Pour les seize ou dix-sept autres confessions qui forment le tissu social et politique de ce pays, un certain nombre de chiites du Liban sont devenus, dès la formation du Hezbollah il y a une quarantaine d’années, une communauté exotique. Rattachés à l’Iran, un pays lointain dont la plupart ne connaissaient même pas la langue, ils se sont mis à adopter des codes signalant à leurs compatriotes qu’ils avaient décidé d’être différents. Tout à coup les femmes ont adopté le hijab noir. Tout à coup est apparu un drapeau que l’agence de communication la plus déjantée de l’époque n’aurait pas validé. Jaune criard frappé d’un logo improbable où l’on distingue, à l’encre verte, l’inscription « Hezb-allah » en calligraphie coufique, soit « le parti de Dieu », une main s’élevant du « Aleph » de Allah, brandissant un AK-47, des rayures en accordéon suggérant un livre, un globe effacé dont on ne voit que les coordonnées arctiques et un végétal à sept feuilles qui se veut une branche d’olivier.

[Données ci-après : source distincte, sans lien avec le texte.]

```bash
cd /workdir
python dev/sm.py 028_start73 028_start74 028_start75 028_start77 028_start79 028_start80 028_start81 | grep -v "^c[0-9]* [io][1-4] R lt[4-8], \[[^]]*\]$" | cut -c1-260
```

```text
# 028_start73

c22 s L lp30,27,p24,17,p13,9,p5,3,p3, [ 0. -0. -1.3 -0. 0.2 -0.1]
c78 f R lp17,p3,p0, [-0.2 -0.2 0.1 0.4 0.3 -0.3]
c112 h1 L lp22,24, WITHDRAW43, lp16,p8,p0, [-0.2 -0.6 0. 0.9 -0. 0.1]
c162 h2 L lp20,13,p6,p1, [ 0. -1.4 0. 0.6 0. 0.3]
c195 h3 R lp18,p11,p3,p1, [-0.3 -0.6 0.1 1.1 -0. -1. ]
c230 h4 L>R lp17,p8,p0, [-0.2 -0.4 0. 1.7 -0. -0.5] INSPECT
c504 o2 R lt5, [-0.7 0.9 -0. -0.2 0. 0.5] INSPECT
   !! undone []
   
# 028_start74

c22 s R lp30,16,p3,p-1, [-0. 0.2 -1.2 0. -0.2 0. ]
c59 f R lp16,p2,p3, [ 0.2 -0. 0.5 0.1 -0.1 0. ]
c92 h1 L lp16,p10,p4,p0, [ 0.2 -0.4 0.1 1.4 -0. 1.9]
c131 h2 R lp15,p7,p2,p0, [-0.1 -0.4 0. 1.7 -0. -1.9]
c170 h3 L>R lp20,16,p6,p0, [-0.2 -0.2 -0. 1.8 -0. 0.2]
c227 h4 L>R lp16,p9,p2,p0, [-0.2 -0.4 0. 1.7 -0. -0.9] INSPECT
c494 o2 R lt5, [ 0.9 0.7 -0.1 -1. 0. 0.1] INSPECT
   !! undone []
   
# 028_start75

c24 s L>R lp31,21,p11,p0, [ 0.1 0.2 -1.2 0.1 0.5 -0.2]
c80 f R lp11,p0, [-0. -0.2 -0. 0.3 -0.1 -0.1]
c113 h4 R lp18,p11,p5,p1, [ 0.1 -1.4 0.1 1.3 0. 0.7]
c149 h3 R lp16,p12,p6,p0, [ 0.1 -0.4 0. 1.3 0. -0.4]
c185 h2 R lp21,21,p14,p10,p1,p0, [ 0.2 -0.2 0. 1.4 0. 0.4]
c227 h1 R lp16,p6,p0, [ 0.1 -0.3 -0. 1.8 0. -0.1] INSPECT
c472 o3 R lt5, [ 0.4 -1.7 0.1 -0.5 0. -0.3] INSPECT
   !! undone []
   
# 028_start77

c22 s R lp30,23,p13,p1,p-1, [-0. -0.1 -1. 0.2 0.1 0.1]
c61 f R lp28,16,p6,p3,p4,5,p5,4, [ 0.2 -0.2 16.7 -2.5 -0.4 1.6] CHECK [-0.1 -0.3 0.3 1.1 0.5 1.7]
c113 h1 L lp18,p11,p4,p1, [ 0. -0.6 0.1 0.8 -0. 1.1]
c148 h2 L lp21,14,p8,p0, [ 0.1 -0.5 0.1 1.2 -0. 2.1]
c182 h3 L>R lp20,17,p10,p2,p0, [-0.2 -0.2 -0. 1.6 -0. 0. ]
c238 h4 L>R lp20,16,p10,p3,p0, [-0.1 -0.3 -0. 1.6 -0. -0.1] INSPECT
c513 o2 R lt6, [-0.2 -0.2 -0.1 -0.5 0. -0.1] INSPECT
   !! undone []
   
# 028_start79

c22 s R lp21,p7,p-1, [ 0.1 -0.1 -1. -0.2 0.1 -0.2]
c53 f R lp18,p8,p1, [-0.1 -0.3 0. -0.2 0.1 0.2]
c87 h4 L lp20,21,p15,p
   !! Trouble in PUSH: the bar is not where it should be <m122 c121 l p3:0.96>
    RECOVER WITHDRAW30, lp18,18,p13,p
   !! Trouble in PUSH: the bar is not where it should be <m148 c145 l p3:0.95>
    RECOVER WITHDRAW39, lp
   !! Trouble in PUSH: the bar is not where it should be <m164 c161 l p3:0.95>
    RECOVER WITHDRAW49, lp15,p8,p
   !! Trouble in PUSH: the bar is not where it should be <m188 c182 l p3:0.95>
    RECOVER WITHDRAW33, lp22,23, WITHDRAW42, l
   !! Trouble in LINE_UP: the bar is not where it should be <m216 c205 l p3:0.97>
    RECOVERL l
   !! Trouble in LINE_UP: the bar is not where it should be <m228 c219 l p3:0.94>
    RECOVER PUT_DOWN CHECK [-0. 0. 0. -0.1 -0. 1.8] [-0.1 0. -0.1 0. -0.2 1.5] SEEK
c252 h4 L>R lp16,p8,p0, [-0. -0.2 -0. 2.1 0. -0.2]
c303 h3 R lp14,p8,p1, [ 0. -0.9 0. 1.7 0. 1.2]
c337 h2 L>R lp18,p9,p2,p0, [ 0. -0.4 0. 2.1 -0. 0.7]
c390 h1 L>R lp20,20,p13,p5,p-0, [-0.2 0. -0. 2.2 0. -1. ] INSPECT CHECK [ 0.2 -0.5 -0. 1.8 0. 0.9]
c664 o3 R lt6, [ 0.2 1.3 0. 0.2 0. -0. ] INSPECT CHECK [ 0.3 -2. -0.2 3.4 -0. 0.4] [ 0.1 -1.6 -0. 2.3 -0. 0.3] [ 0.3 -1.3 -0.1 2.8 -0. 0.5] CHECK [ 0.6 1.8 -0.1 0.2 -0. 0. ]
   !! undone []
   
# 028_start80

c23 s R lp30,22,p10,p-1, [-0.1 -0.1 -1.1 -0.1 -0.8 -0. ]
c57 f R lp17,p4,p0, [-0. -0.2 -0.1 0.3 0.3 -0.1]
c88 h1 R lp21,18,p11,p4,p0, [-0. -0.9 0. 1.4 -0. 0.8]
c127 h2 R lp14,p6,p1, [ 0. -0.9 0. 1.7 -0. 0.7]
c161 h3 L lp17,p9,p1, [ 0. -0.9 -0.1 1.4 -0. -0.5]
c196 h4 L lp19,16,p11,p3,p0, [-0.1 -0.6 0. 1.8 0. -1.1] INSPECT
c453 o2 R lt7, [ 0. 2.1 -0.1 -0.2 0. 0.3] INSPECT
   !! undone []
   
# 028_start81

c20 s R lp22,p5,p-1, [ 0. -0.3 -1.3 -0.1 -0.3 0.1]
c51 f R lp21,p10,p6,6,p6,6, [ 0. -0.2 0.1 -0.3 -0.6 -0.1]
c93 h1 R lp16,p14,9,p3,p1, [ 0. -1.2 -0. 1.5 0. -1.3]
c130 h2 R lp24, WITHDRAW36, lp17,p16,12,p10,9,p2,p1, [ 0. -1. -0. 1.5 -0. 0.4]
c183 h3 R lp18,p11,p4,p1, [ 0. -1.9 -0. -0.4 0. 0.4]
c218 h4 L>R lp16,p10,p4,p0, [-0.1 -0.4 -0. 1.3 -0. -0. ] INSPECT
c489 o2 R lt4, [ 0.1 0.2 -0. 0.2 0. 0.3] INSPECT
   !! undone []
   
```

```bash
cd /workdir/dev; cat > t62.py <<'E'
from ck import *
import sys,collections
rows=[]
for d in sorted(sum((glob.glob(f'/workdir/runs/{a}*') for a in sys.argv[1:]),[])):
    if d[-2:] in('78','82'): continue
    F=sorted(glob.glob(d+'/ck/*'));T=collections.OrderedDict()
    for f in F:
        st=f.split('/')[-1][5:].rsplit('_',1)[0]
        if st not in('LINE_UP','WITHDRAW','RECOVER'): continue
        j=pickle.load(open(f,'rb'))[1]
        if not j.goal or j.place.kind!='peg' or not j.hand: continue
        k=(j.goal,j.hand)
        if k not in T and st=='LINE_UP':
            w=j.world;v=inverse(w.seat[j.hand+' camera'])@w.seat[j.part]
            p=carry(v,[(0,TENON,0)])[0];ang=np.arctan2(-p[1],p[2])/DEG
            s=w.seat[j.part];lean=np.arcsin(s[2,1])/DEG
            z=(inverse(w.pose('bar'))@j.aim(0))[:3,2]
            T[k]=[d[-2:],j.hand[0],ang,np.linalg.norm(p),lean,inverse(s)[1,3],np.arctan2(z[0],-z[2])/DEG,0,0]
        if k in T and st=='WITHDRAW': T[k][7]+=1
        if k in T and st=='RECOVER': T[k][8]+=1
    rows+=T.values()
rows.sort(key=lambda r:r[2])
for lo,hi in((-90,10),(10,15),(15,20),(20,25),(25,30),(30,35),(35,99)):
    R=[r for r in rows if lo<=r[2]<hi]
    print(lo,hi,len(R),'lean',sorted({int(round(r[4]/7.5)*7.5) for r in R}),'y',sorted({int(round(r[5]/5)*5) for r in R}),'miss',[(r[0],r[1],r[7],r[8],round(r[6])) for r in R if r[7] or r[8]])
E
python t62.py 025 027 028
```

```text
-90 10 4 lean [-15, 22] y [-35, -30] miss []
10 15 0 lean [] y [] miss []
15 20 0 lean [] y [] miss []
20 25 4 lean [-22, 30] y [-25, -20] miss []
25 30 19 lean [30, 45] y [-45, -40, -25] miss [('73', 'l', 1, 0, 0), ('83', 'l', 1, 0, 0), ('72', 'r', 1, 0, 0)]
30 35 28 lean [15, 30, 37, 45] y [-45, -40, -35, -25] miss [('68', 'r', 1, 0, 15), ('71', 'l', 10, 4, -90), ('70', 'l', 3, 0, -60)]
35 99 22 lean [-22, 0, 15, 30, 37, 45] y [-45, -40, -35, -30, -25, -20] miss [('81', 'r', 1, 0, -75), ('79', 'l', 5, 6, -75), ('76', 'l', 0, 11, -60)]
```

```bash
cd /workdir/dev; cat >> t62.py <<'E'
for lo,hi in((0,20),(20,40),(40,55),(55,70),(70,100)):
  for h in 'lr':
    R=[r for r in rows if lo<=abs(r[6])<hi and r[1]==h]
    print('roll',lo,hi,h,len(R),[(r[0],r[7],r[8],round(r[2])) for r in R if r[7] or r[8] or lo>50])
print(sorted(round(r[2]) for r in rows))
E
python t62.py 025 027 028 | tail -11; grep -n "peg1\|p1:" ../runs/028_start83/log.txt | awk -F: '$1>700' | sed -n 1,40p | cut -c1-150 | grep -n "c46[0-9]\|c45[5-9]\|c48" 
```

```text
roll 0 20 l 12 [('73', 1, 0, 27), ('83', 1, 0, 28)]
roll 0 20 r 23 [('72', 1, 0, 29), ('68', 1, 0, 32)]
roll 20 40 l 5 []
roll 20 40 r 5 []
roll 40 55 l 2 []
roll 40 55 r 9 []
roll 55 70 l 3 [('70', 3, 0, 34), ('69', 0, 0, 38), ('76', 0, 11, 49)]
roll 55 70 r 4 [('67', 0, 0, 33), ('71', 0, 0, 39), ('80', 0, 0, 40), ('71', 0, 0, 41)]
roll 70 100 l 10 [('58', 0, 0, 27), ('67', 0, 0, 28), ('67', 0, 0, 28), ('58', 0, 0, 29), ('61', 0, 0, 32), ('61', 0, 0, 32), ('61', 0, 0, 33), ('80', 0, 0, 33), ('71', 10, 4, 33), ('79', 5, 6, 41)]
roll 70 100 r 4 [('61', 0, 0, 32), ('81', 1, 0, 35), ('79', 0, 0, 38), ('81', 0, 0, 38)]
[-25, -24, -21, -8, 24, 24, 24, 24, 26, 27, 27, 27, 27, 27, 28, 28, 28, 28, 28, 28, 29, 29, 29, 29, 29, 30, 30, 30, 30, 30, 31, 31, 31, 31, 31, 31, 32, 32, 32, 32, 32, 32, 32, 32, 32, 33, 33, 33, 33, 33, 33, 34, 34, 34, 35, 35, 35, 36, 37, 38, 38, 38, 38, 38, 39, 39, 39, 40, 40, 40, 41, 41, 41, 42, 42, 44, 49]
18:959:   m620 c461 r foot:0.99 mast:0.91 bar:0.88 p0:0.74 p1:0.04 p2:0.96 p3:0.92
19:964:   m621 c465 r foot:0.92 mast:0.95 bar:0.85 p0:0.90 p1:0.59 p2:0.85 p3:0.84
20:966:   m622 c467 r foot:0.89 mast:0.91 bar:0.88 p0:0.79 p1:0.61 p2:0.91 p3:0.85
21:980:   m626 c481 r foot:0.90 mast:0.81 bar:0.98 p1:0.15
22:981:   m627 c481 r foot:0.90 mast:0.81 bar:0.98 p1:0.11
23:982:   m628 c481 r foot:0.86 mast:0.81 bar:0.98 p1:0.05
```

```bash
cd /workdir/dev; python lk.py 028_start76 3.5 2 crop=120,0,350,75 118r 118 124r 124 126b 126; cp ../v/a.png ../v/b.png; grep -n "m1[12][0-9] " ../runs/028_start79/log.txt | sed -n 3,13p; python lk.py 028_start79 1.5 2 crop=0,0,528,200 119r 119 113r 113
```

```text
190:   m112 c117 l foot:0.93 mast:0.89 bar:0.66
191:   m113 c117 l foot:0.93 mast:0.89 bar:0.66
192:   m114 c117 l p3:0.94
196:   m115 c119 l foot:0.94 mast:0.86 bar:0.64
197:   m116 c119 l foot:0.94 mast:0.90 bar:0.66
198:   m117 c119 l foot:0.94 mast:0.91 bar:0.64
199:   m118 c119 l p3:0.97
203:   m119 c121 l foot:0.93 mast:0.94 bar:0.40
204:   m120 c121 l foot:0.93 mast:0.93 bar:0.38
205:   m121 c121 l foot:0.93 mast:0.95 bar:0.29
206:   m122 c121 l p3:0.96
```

Surmontant le tout, une citation du Coran (5 ;56) : « Alors, en vérité, les partisans de Dieu sont ceux qui triompheront. » Signant l’ensemble : « La résistance islamique au Liban. » Beaucoup de symboles pour ceux qui prendraient la peine de les déchiffrer, qui se résument en guerres, conquêtes et paix sous l’autorité divine. Une bannière ambitieuse et pour le moins voyante, surtout quand elle se détache sur le fond noir de la masse des partisans.
Le régime théocratique iranien avait à peine trois ans. Il avait décidé, en adoptant les féroces combattants du Sud libanais, de pousser ses frontières, jusqu’à la ligne de séparation du Liban avec Israël. Le régime des mollahs avait compris qu’il n’était pas nécessaire de conquérir des territoires tant qu’on pouvait obtenir l’adhésion d’hommes et de femmes pour y fournir le travail souhaité.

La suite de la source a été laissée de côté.